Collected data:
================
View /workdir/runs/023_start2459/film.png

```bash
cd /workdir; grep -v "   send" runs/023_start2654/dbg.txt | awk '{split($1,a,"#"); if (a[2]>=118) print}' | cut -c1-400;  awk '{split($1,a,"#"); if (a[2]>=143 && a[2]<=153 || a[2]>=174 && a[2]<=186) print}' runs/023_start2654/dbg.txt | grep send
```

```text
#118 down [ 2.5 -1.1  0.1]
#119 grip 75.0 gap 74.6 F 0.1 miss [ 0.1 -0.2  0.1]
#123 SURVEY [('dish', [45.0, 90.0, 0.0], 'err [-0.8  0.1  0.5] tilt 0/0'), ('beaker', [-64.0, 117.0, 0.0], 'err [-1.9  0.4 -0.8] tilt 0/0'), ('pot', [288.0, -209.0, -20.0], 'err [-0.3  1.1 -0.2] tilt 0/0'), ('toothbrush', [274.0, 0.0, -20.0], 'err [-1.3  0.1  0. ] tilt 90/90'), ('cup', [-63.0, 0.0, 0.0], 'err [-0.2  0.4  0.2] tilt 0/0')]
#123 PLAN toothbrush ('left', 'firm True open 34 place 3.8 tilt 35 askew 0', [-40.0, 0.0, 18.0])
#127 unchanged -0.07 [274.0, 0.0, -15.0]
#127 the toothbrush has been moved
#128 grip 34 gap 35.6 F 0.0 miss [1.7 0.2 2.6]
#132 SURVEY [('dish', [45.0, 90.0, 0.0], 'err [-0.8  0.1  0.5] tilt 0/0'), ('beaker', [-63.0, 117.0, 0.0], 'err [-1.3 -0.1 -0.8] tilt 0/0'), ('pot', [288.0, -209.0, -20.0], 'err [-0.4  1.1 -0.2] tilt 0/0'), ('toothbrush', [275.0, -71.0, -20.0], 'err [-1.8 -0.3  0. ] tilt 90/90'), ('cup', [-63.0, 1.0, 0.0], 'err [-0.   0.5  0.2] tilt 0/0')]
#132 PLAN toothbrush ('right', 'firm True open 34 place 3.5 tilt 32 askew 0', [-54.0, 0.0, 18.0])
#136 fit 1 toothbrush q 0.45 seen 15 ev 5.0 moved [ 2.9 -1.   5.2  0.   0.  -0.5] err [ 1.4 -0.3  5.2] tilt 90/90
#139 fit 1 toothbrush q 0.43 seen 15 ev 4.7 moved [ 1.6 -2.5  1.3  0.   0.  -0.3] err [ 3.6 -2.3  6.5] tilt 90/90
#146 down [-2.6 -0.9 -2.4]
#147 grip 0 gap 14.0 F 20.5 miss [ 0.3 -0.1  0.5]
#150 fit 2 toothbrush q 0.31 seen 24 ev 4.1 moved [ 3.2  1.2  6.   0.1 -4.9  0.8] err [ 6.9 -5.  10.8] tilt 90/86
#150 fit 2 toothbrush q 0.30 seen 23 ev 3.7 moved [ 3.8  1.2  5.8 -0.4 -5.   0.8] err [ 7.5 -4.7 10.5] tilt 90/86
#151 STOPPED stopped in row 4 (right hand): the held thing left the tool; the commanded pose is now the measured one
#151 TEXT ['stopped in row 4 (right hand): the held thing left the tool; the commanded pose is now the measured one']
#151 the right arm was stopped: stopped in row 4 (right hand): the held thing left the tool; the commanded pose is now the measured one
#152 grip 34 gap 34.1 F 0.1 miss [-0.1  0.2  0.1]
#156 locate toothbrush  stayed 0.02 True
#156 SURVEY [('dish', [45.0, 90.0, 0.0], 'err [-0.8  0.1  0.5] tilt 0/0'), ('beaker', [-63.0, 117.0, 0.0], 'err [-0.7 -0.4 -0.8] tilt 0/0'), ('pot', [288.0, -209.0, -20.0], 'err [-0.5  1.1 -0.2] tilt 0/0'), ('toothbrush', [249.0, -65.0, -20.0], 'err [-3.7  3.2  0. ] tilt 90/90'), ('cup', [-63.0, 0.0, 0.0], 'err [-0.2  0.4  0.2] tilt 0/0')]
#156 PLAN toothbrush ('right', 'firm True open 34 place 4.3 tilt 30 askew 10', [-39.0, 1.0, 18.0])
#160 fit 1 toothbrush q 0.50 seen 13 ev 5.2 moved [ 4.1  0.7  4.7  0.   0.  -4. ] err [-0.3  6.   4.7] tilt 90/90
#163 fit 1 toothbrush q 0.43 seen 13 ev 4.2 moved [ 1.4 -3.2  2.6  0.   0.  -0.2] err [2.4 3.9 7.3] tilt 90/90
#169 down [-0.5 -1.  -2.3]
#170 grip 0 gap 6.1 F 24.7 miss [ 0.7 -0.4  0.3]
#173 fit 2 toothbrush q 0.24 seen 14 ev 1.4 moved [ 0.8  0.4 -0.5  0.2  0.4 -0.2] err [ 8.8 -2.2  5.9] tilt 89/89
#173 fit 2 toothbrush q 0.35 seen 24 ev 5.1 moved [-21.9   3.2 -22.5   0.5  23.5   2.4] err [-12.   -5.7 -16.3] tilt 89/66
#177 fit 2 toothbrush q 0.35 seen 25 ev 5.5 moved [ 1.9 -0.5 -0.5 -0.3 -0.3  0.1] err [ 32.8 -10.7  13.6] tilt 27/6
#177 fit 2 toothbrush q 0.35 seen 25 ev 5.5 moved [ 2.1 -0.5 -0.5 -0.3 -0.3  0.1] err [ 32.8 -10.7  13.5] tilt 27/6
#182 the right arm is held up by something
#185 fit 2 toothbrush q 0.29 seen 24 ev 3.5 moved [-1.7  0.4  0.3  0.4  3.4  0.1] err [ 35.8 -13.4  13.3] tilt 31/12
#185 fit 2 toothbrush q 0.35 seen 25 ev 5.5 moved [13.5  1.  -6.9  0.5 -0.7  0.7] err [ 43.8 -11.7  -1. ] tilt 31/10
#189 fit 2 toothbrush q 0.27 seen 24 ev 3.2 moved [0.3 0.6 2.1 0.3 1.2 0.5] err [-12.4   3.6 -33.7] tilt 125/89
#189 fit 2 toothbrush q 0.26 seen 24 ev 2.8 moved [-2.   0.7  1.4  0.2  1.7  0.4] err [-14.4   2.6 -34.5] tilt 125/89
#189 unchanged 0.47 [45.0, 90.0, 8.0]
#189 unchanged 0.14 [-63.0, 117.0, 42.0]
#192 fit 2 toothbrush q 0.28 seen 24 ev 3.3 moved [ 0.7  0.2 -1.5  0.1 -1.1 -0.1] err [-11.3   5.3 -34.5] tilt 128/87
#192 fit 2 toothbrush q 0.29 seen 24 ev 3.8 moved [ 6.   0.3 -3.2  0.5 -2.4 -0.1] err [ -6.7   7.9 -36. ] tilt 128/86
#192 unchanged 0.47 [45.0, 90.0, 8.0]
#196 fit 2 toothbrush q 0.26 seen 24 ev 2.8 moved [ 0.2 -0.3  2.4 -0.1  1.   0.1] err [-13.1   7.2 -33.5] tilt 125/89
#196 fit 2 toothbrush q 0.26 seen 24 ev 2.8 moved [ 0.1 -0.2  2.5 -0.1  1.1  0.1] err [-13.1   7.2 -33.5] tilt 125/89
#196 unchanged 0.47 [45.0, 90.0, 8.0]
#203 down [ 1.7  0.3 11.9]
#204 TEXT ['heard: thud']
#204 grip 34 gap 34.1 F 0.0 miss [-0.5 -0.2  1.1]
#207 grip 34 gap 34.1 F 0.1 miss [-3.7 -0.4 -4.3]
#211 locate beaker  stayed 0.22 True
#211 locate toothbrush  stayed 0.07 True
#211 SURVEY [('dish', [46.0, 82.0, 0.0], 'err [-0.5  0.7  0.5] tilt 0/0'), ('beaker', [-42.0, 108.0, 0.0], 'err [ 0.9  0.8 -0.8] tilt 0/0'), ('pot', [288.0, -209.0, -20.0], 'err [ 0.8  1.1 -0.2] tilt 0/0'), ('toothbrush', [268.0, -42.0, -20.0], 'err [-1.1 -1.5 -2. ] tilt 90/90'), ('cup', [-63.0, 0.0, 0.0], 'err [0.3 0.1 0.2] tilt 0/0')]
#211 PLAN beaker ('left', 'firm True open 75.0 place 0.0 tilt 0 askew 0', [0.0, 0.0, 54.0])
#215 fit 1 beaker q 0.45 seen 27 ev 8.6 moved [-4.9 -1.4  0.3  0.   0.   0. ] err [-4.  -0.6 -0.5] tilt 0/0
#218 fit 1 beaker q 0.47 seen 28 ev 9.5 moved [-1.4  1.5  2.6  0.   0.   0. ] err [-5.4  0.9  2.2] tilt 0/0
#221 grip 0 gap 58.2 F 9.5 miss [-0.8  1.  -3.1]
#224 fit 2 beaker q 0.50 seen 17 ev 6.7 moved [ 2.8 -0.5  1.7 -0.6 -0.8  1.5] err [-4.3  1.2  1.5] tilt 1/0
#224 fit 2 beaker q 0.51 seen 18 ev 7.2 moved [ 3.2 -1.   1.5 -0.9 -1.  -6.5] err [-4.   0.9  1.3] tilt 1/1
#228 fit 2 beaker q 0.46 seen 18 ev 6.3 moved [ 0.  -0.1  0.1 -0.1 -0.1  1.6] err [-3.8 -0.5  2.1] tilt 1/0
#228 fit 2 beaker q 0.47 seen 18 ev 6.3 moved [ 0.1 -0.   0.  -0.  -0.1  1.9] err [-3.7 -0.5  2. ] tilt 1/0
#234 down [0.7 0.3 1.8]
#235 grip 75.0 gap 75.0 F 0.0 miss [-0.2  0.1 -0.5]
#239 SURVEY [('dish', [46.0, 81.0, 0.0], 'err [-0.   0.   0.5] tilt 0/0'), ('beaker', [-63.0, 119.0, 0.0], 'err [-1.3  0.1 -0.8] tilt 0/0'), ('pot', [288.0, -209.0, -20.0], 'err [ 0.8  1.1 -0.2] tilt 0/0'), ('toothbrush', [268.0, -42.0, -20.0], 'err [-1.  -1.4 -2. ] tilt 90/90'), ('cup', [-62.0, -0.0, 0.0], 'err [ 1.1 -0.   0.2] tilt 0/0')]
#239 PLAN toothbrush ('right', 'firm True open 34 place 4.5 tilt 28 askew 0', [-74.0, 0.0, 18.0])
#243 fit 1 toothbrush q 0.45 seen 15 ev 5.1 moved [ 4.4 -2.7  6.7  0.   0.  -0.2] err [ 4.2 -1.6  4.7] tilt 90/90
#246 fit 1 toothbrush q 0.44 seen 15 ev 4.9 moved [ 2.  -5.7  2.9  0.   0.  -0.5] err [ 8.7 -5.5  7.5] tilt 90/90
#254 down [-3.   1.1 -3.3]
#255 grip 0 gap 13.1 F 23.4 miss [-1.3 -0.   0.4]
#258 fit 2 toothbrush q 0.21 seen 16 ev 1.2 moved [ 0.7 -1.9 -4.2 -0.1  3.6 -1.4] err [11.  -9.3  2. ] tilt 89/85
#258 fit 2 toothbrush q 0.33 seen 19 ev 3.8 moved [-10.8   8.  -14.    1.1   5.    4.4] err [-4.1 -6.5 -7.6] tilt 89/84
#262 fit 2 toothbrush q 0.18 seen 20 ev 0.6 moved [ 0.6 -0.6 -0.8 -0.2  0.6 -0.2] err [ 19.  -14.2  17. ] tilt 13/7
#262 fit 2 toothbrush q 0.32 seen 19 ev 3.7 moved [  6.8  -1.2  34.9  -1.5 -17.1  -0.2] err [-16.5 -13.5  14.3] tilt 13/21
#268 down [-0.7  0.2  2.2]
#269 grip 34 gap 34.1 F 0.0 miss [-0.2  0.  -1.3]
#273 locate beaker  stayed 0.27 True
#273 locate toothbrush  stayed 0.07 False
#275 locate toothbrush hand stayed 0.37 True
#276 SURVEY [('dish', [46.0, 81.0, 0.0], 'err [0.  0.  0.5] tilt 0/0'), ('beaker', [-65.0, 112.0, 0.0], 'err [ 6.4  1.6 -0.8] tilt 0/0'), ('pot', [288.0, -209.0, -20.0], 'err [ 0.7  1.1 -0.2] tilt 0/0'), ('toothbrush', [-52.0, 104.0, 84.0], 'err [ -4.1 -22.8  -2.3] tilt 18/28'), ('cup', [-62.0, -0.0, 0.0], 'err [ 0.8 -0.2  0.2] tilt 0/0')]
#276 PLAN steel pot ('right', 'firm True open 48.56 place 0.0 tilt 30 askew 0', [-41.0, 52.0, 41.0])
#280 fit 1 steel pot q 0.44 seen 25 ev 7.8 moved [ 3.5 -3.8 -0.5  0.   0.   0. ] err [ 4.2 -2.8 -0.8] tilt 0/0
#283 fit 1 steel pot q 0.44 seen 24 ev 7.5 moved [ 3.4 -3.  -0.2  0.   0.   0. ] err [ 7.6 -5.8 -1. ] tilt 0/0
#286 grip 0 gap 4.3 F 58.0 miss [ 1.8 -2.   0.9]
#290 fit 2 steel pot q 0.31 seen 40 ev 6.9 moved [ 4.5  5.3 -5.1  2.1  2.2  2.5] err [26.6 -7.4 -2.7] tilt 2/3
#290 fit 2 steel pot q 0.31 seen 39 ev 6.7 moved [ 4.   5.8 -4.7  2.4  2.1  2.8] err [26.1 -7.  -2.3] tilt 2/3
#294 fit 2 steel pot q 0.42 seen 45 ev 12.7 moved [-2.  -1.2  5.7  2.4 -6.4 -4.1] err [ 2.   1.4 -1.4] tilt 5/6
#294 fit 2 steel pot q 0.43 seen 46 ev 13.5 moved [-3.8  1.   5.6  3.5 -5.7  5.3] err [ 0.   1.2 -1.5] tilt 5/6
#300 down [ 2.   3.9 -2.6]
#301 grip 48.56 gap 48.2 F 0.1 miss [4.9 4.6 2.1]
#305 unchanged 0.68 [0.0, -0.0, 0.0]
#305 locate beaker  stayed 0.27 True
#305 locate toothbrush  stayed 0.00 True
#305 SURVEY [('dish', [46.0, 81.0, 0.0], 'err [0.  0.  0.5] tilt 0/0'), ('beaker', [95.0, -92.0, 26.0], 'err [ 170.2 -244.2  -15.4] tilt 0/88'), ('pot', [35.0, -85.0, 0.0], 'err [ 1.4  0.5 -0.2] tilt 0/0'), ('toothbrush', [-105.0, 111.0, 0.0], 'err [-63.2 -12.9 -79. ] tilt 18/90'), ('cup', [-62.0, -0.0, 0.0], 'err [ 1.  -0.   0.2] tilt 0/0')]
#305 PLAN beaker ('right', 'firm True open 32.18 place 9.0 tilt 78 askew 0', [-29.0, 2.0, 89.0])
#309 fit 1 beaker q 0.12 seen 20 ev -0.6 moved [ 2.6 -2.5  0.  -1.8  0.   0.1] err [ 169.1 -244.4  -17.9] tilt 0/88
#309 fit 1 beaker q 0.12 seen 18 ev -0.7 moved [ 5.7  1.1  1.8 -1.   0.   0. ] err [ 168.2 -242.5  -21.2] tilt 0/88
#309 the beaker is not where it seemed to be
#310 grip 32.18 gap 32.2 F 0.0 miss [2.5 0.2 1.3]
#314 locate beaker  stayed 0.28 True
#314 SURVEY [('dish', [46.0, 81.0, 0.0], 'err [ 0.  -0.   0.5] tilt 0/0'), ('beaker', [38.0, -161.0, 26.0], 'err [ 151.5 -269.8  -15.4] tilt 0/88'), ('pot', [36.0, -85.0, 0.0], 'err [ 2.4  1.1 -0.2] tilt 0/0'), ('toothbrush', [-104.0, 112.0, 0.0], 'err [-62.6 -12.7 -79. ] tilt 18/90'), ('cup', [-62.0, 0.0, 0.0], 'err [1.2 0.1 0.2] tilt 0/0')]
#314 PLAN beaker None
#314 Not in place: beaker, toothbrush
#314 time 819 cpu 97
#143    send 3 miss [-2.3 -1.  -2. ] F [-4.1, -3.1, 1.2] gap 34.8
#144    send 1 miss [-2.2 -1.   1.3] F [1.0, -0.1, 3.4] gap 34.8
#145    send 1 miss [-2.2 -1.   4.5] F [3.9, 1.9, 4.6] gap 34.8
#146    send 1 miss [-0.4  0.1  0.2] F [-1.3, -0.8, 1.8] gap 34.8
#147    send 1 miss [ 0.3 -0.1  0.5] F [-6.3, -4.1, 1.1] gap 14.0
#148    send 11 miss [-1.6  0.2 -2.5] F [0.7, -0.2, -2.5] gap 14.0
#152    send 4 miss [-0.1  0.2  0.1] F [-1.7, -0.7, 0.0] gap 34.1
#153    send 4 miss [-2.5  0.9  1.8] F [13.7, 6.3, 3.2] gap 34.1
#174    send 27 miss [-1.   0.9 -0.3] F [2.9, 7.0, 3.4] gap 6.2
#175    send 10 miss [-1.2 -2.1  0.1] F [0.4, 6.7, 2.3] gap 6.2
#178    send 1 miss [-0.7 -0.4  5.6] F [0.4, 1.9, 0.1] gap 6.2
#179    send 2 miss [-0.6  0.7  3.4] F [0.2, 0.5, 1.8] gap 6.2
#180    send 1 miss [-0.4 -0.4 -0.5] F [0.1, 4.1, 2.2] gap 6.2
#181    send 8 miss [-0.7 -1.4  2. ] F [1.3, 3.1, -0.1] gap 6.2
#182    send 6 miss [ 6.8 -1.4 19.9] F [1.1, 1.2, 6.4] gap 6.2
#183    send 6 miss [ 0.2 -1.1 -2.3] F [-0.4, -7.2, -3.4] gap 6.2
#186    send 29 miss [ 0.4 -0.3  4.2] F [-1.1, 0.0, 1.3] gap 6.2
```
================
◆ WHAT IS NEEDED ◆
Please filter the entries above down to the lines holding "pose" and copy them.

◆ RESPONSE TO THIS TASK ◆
#151 STOPPED stopped in row 4 (right hand): the held thing left the tool; the commanded pose is now the measured one
#151 TEXT ['stopped in row 4 (right hand): the held thing left the tool; the commanded pose is now the measured one']
#151 the right arm was stopped: stopped in row 4 (right hand): the held thing left the tool; the commanded pose is now the measured one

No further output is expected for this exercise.